Figure 1.

14-3-3 coordinates RacE, microtubules and myosin II. (A) A pathway diagram demonstrating how 14-3-3 operates downstream of RacE and microtubules (MT) but is required to maintain MT length. 14-3-3 also promotes myosin II bipolar thick filament (BTF) remodeling along the cortex (depicted by the curved line) in order to modulate cortical mechanics and cytokinesis shape change. (B) Myosin II BTF assembly occurs through a nucleation-elongation process.⁴³ The assembly incompetent form of myosin II (M₀) is maintained by heavy chain phosphorylation. The assembly competent form (M) can nucleate BTFs with n monomers per BTF. These can be formed in the cytoplasm or on the cortex. Some evidence suggests that cortex anchoring may occur through some receptor R that binds to the coiled coils of the BTFs.⁴⁴,⁴⁵ (C) Alterations in 14-3-3 expression levels do not affect the recovery time (τ_rec = 5 s) measured by FRAP. However, the immobile fraction is increased by 14-3-3 depletion using a 14-3-3 RNAi hairpin vector (14-3-3 hp).
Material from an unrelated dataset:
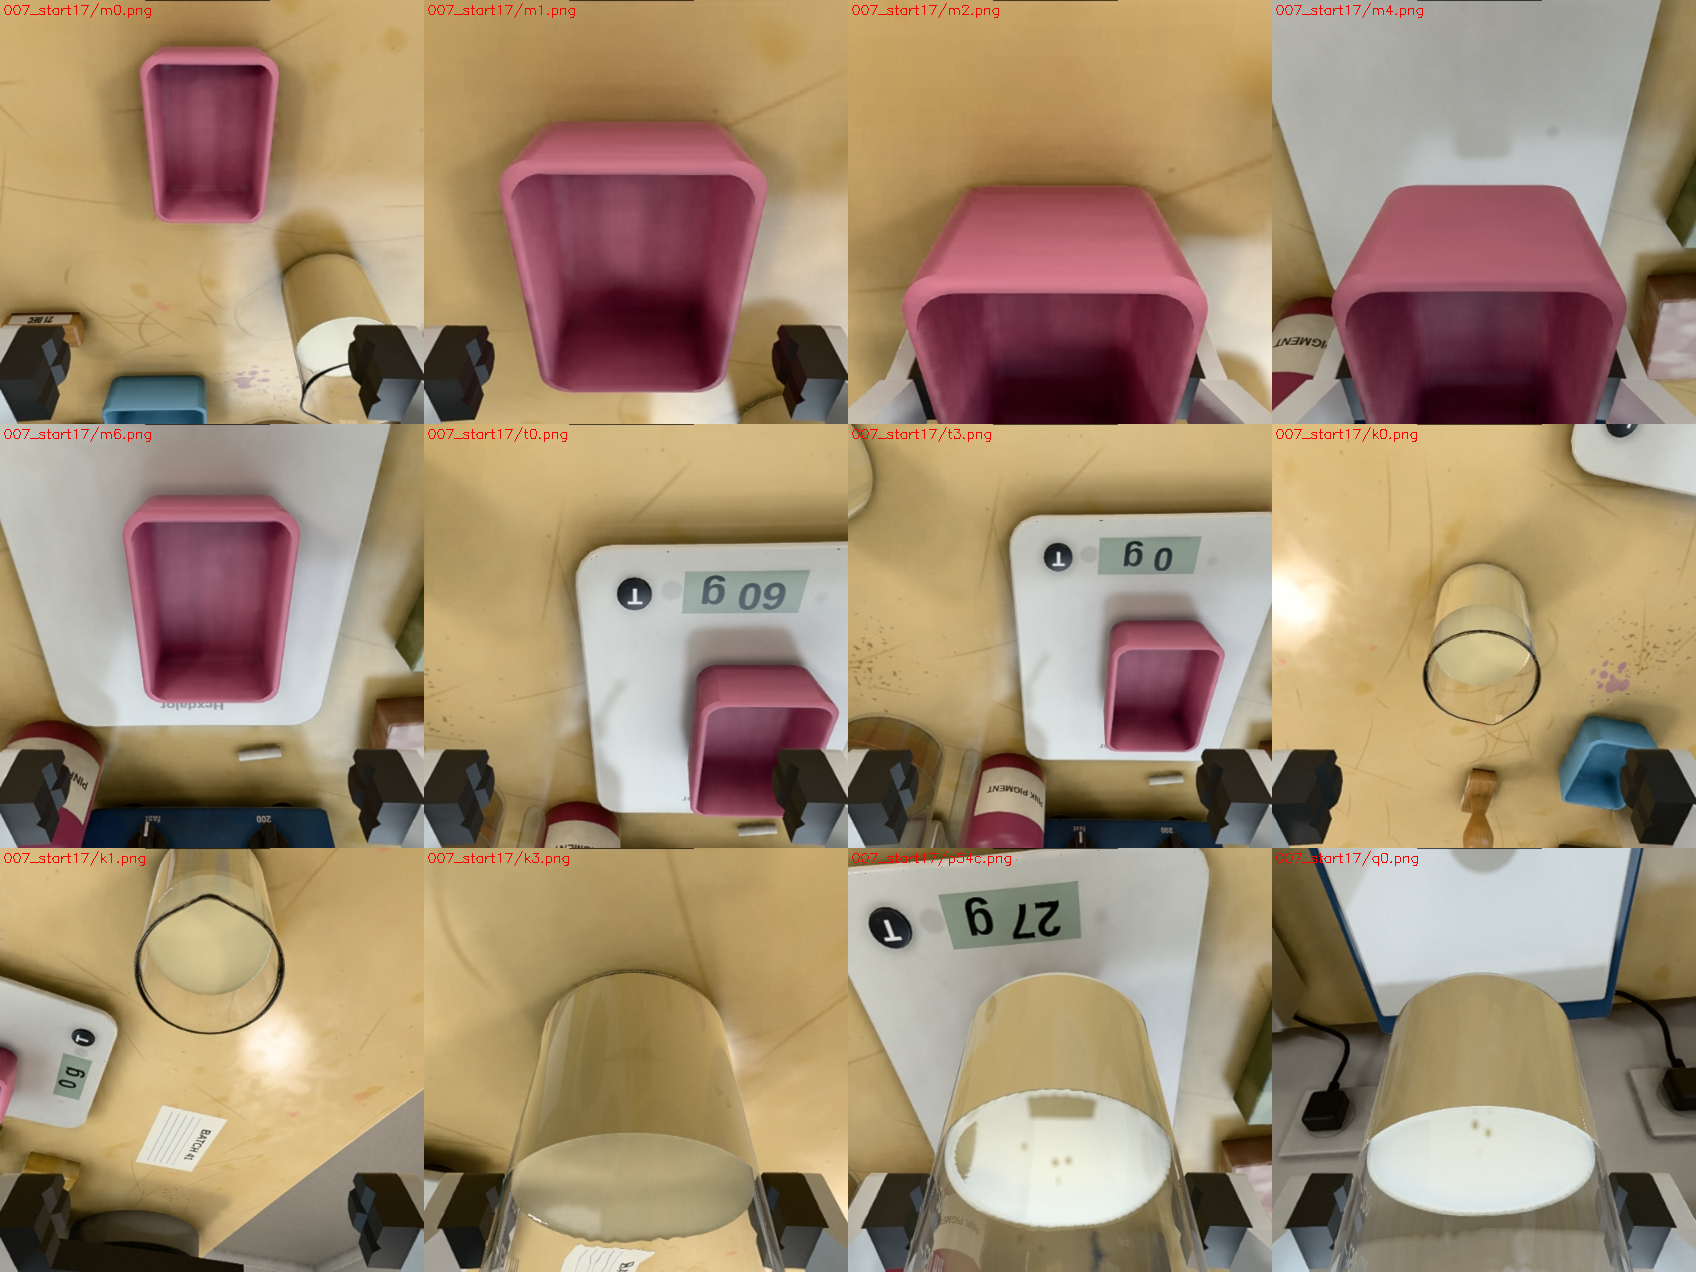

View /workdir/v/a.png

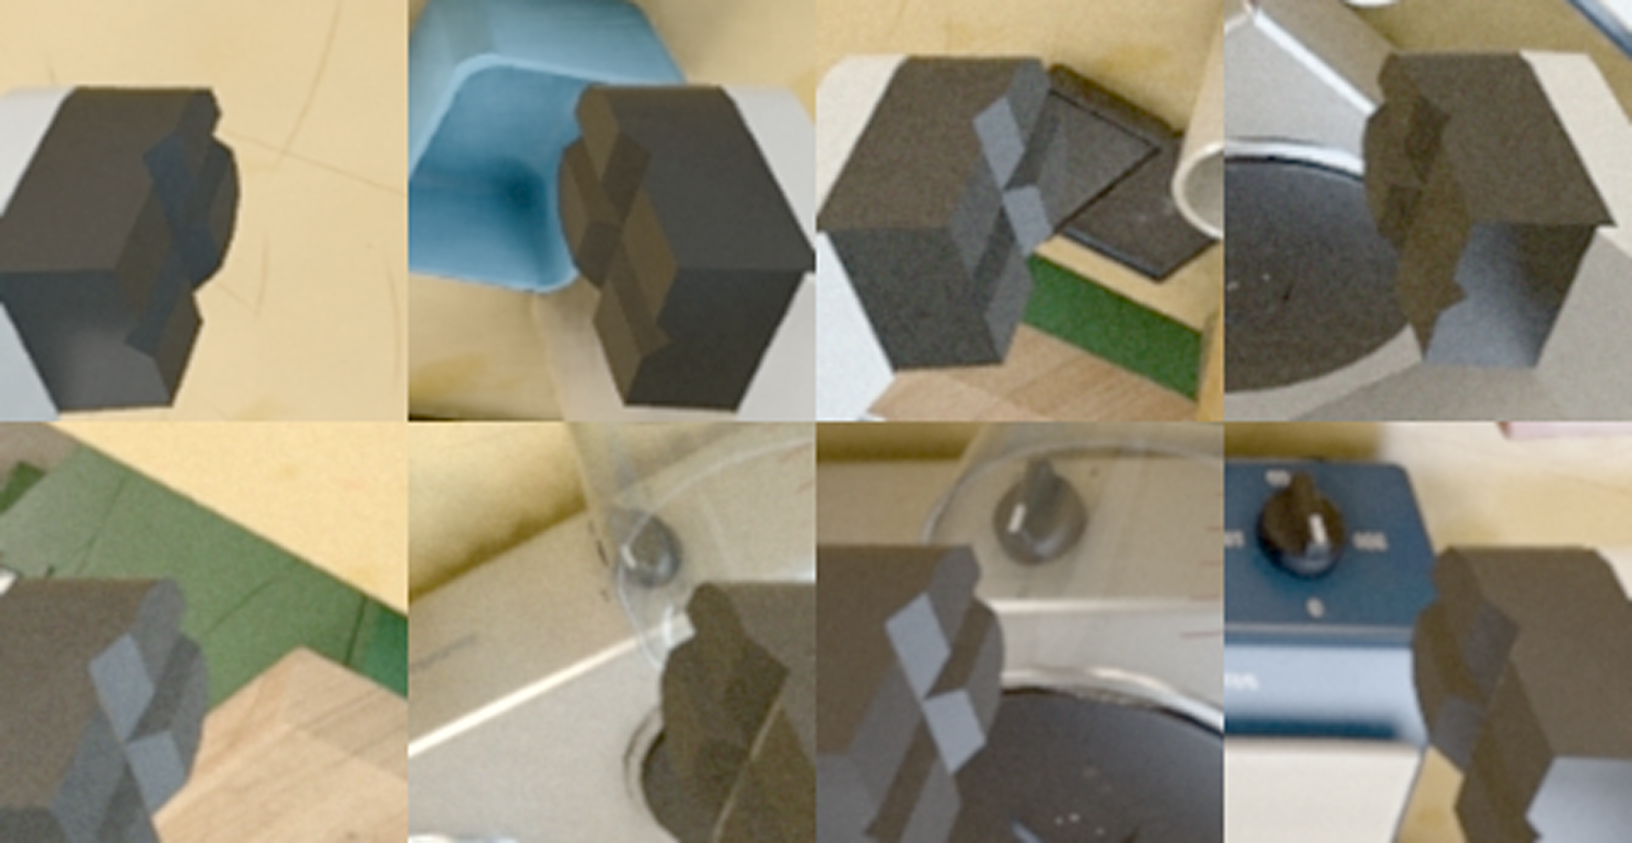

One way to achieve this is if the myosin monomers M (depicted as rods with motor domains not shown) are able to release with similar kinetics, but if 14-3-3 helps maintain smaller BTFs (which are predicted to be exponentially distributed by size⁴⁶), then fewer monomers will be buried deep within the BTF (BTFs assemble through lateral interactions so that the BTF primarily grows by increasing in diameter rather than length). (D) 14-3-3 (along with RacE) might also form part of a cortical receptor complex (R). If the cortical receptors also help nucleate the BTFs, fewer receptors (for example by depleting 14-3-3 with 14-3-3 hp) would lead to fewer nucleation centers. This might then increase the immobile fraction as depicted in (C).